Innovation Blog

‘KURZARBEIT’: German Bureaucrats as World-Class Innovators

By Shlomo Maital

Dec. 9/2009

    As leaders and experts pronounce the end of the global recession worldwide, an army of workers who have lost their jobs and may never regain them are bitter and angry.  In America,  the rate of unemployment fell slightly in November to 10 per cent, but the number of long-term unemployed rose by 293,000 to 5.9 million, and the economy lost jobs for the 23rd straight month.  In the 30-member OECD (Organization for Economic Cooperation and Development), the average rate of unemployment is 8.5 per cent.  In Spain, it is a staggering 19 per cent, and the I.M.F. says it will reach 20 per cent in 2010.

    Jobs continue to lag behind the economy. The reason is simple.  Businesses reacted to the global downturn by shedding workers and boosting productivity.  As the global economy recovers, those productivity gains mean it is not necessary or profitable to resume hiring.   The same workers can produce more stuff.  Why hire more of them?  In America,  in Q3 2009,  non-farm labor productivity rose by a startling 8 per cent (annualized)  — more than half coming from a sharp fall in hours worked. 

   What can nations do to mitigate the bad news — unemployment — that stems directly from good news — higher productivity growth? 

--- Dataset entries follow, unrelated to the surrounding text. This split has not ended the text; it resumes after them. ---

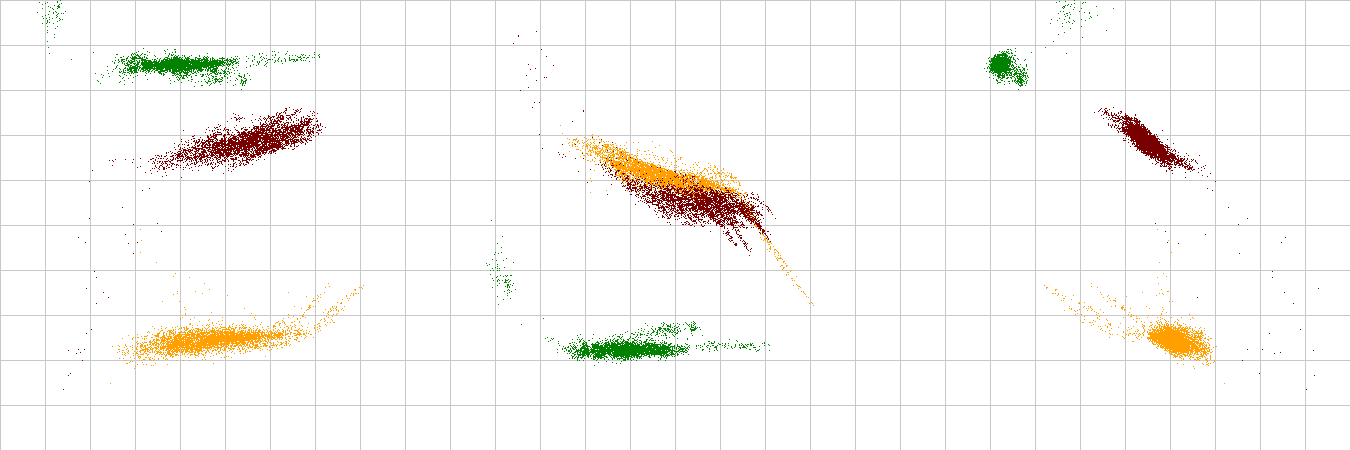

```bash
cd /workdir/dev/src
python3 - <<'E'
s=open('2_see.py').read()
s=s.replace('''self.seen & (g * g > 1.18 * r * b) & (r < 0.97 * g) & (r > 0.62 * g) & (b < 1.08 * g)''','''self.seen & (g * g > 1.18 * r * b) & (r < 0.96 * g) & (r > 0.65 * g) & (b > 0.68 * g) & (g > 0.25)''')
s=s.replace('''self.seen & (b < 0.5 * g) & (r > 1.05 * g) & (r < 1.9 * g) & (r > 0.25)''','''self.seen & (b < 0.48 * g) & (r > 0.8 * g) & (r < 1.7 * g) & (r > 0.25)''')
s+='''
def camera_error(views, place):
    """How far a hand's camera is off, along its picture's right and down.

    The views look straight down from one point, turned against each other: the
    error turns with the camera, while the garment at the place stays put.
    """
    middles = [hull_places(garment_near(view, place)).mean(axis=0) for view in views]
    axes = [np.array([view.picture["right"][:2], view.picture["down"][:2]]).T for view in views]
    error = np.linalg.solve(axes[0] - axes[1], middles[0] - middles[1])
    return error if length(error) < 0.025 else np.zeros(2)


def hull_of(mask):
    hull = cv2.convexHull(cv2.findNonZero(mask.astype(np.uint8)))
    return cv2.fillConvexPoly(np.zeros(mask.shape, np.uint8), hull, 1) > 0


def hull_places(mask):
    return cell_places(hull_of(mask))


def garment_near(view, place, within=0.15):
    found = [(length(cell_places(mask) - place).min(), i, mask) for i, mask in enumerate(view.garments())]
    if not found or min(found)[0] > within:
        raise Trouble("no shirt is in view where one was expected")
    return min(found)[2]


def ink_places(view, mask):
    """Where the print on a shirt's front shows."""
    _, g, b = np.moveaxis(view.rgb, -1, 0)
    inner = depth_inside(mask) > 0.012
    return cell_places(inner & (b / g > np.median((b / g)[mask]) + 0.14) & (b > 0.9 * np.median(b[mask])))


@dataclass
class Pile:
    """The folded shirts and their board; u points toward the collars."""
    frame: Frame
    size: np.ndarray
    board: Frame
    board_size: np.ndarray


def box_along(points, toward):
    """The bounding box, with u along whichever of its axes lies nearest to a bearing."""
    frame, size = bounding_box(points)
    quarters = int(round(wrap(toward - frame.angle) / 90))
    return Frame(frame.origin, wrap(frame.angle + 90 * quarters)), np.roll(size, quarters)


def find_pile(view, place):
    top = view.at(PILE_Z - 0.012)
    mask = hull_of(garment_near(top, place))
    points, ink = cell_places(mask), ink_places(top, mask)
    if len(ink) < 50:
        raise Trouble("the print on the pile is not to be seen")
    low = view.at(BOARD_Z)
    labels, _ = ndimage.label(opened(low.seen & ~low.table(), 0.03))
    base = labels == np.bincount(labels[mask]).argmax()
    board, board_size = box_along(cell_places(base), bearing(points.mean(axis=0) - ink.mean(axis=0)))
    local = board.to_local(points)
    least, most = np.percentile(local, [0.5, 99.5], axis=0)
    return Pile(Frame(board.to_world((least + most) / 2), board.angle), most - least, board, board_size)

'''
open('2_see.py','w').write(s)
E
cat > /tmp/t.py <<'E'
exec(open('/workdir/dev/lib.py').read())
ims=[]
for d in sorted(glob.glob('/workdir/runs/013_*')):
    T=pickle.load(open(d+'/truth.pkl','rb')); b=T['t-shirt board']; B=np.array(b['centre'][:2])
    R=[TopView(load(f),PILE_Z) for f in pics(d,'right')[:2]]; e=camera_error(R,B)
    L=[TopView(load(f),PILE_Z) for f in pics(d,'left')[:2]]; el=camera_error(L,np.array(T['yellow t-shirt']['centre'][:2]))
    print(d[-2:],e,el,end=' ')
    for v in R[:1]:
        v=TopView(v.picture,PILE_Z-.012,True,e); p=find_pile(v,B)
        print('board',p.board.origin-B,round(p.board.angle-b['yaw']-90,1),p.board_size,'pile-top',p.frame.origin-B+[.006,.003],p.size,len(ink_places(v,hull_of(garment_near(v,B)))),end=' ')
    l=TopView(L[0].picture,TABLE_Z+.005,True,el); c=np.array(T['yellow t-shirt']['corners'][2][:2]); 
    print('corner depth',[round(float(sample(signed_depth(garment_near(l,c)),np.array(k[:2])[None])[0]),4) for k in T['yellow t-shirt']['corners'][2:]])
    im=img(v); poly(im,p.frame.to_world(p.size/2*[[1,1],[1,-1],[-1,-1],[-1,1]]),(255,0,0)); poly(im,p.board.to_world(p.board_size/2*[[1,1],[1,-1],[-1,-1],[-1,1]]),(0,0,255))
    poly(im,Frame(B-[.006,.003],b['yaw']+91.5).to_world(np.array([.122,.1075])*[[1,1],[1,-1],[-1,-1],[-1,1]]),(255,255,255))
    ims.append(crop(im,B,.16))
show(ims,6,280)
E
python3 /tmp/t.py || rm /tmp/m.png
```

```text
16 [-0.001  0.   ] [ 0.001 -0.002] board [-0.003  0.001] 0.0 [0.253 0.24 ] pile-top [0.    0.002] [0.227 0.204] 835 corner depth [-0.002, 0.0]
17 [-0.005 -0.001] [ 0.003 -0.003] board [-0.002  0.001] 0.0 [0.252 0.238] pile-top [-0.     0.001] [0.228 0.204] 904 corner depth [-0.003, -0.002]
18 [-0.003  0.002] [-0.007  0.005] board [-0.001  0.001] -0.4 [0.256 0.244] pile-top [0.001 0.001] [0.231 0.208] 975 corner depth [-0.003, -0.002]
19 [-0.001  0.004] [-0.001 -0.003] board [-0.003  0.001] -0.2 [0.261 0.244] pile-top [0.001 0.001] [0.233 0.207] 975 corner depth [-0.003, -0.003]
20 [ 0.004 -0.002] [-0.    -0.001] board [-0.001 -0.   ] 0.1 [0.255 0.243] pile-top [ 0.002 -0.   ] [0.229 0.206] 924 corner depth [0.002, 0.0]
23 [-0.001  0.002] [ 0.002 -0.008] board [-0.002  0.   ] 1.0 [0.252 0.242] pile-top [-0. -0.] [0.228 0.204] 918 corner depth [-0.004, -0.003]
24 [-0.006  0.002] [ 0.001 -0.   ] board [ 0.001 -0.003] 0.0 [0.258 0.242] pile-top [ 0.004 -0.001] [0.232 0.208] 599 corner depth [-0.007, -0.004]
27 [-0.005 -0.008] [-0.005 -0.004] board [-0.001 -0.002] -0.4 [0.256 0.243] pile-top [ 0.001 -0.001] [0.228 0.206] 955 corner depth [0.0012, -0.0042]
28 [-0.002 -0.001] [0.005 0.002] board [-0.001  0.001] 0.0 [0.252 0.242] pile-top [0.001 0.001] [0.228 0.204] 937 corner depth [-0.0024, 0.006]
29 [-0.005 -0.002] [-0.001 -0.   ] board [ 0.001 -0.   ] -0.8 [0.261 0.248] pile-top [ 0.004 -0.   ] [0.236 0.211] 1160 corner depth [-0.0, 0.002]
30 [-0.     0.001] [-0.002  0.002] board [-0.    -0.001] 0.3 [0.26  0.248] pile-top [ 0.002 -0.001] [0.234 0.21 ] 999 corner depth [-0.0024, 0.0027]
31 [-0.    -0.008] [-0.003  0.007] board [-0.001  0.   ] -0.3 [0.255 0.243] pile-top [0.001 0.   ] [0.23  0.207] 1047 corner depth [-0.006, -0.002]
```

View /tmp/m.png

      A surprising source came up with a plan that works — German bureaucrats.  This nation of 80 million is not renowned for creative thinking.  Yet its plan, known as kurzarbeit (shortened work hours), has succeeded.  In this plan, workers whose hours have been cut due to the recession have their pay supplemented by the government.  In the plan,  companies avoid firing workers and instead slash their hours by half;   government supplements these workers’ salaries up to 2/3 of their former level, and more important, pays all the social benefits.   That way, companies save half their wage bill, workers keep their jobs and income, and continue spending, bolstering the economy.  Germany’s unemployment rate is 7.7 per cent, well below the OECD average and far below America’s 10 per cent.   Some 1.4 million workers have benefited, and a recent report states that half a million jobs were saved.

    The cost of the plan:  a modest 5.1 b. euros a year.  Compare that with America’s $ 1.2 trillion fiscal stimulus plan, that funneled $180 b. to bail out AIG alone, and which had very little impact on jobs.  President Obama is now desperately searching for ways to create jobs. 

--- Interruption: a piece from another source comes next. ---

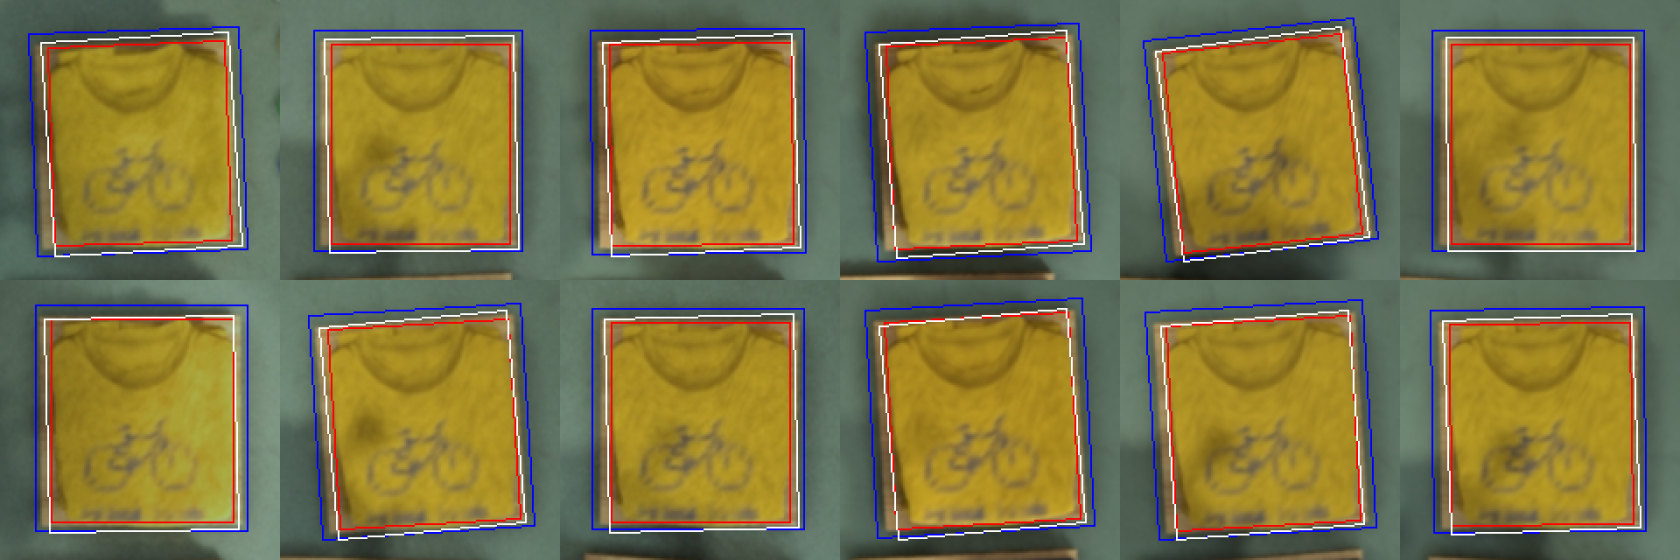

     The kurzarbeit  plan is vital for Germany, because as the world’s largest exporter (now tied with China), Germany’s economy is built on mid-sized industrial companies with skilled experienced labor.  Dump that labor, in a recession, and you may not get it back in the upturn. 

     Will it work for other countries, like America?

     Probably not.   In order to save industrial jobs, you have to have them in the first place. America shipped its industrial jobs to Asia in the 1980’s and 1990’s.  Getting them back, a vital goal, will be a thousand times harder than it was giving them away to China.